Mossos d’Esquadra: ¿la policía de todos, al servicio de la legalidad o de la identidad?

03.12.2012 | 11:33
 

‘Uno de los éxitos que la nación catalana ha conseguido los últimos veinticinco años ha sido la recuperación e implantación de la policía integral y nacional de Cataluña: la Policía de la Generalidad-Mossos d’Esquadra’ (extracto de un informe del Centre d’Estudis Estratègics de Catalunya, think tank sobre seguridad y defensa presidido por Miquel Sellarès, publicado el 25 de noviembre de 2010, bajo el título ‘Documento de base del modelo policial catalán’).

Dos coches de los Mossos d’Esquadra estacionados en una acera de Barcelona (foto: Federico Llosa).

Pocos ciudadanos sabrán que, probablemente, el cuerpo policial de los Mossos d’Esquadra constituye una de las policías civiles más antiguas de Europa, ya que sus precedentes se remontan al siglo XVIII y que en 2008 completaron su despliegue por toda la geografía catalana, culminando un proceso que se había iniciado en 1994.

Su primer responsable fue el polémico Miquel Sellarès, primer director general de Seguridad Ciudadana de la Generalidad (1983-1984) -con Jordi Pujol-, que nunca ha ocultado su opinión sobre que la policía autonómica debía estar al servicio del régimen nacionalista como instrumento del mismo, debiéndose excluir del territorio catalán a cualquier otra policía e incluso propiciando, en el empeño, oscuras tramas de espionaje.

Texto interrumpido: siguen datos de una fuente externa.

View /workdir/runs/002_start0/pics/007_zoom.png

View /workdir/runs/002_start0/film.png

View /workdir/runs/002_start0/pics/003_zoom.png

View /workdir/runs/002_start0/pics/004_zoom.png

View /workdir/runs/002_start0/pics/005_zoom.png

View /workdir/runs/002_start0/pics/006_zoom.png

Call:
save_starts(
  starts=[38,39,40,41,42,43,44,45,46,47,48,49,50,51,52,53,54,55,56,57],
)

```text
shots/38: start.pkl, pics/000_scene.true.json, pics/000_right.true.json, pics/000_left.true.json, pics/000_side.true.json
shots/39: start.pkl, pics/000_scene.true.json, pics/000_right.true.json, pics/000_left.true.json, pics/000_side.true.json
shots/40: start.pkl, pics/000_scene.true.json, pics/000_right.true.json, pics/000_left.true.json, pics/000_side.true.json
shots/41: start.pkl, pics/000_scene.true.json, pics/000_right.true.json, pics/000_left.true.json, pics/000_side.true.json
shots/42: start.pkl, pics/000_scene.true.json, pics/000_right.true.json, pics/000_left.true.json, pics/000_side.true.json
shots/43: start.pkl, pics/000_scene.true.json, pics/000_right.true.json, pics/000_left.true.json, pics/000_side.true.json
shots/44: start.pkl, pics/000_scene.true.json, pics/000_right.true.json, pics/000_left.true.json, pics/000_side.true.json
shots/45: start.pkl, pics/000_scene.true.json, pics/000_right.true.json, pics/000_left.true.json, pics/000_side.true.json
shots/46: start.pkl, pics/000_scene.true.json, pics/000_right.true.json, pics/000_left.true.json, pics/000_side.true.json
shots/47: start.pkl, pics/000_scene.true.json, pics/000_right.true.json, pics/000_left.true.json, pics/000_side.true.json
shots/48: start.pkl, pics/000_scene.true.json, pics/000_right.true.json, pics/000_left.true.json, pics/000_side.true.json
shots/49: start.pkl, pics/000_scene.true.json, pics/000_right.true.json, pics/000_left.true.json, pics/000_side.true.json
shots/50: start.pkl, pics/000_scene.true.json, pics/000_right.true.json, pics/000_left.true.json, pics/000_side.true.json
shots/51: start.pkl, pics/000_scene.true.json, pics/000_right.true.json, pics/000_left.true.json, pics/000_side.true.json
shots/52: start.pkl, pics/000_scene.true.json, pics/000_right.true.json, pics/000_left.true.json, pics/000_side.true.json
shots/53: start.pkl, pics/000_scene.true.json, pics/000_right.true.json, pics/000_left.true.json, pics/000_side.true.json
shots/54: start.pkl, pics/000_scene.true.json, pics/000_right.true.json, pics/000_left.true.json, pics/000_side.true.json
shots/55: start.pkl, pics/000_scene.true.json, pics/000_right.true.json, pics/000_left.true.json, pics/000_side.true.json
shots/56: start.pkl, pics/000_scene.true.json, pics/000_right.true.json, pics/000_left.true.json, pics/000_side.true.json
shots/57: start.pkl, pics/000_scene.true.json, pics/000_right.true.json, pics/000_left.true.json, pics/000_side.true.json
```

Desde su creación y como en todos los ámbitos de la sociedad controlados por CiU, la construcción nacional se ha antepuesto al servicio al ciudadano. Más allá de actuaciones más que discutibles que causan heridas irreparables a los ciudadanos en el ejercicio de sus derechos y libertades fundamentales o de indultos inaceptables que benefician a lo peor del cuerpo dejando una imagen de impunidad ante la sociedad, aún espera el que suscribe, por ejemplo, respuesta de los servicios de comunicación de la policía autonómica sobre las denuncias públicas vertidas en este blog sobre simples infracciones de tráfico cometidas por miembros de la misma y que no sólo no se han corregido sino que se observa como aumentan, día a día, como demuestra la imagen recogida esta misma semana. En cualquier otro país de nuestro entorno, la denuncia pública obtiene una respuesta rápida desde las instituciones, utilizando el derecho de réplica que les acoge; sin embargo, aquí se calla y por lo tanto se otorga. Esta actitud no se corresponde con la imagen de servicio policial moderno que se nos vendía por sus creadores en sus inicios y es una muestra más de la escasa calidad de nuestra democracia.

Además, dentro del acoso y derribo al que se somete, en esta Comunidad Autónoma, a los ciudadanos que no se someten al ideario lingüístico políticamente correcto, siempre se ha exigido a los miembros de ese cuerpo que utilicen el español lo menos posible. Quizás por ello, cuando protestaron a finales de 2011 por los recortes del Gobierno autonómico de Artur Mas, lo hicieron de la forma que consideraban más dolía: utilizando la lengua materna de Cervantes y la de más de la mitad de catalanes. Todo un síntoma de las presiones internas que, sin duda, sufren a diario en su trabajo y que se evidenciaron cuando, por ejemplo, se sancionó a un mosso por redactar una diligencia en castellano.

Como señalaba acertadamente Juan Antonio Cordero, a propósito de lo anterior, ‘el integrismo nacionalista catalán no sólo existe, sino que lleva gobernando ininterrumpidamente desde el principio de la autonomía’. En el campo policial sus autores intelectuales fundamentales han sido, históricamente, Sellarès y Pujol. Obsérvese que este último siempre aparece al final del túnel nacionalista a modo de Gran Hermano ejerciendo un inconfesable, oscuro y totalitario control sobre los ciudadanos.

Uno, al final y después de visto lo anterior, se pregunta, tras la arenga de hace unas semanas del consejero de Interior, Felip Puig, a apoyar una hipotética secesión ilegal de qué bando se pondrían los miembros del cuerpo: ¿del de la ley integradora de todos o del de la identidad fundamentalista de unos pocos? No me cabe la menor duda sobre los policías de a pie -la gran mayoría simples trabajadores abnegados que realizan su labor lo mejor que pueden, ajenos al debate político en el que se les pretende implicar-; otra cosa sería sus mandos, verdaderos soldados de un ejército al servicio de un fin totalitario. Os vigilamos.

PD: Me llegan los datos que confirman mis previsiones sobre la consulta a los empleados del Ayuntamiento de Barcelona. Participación: 61,77%; sí: 89,68% y no: 9,9%. Me consuela conocer que la abstención ha sido, considerablemente, alta.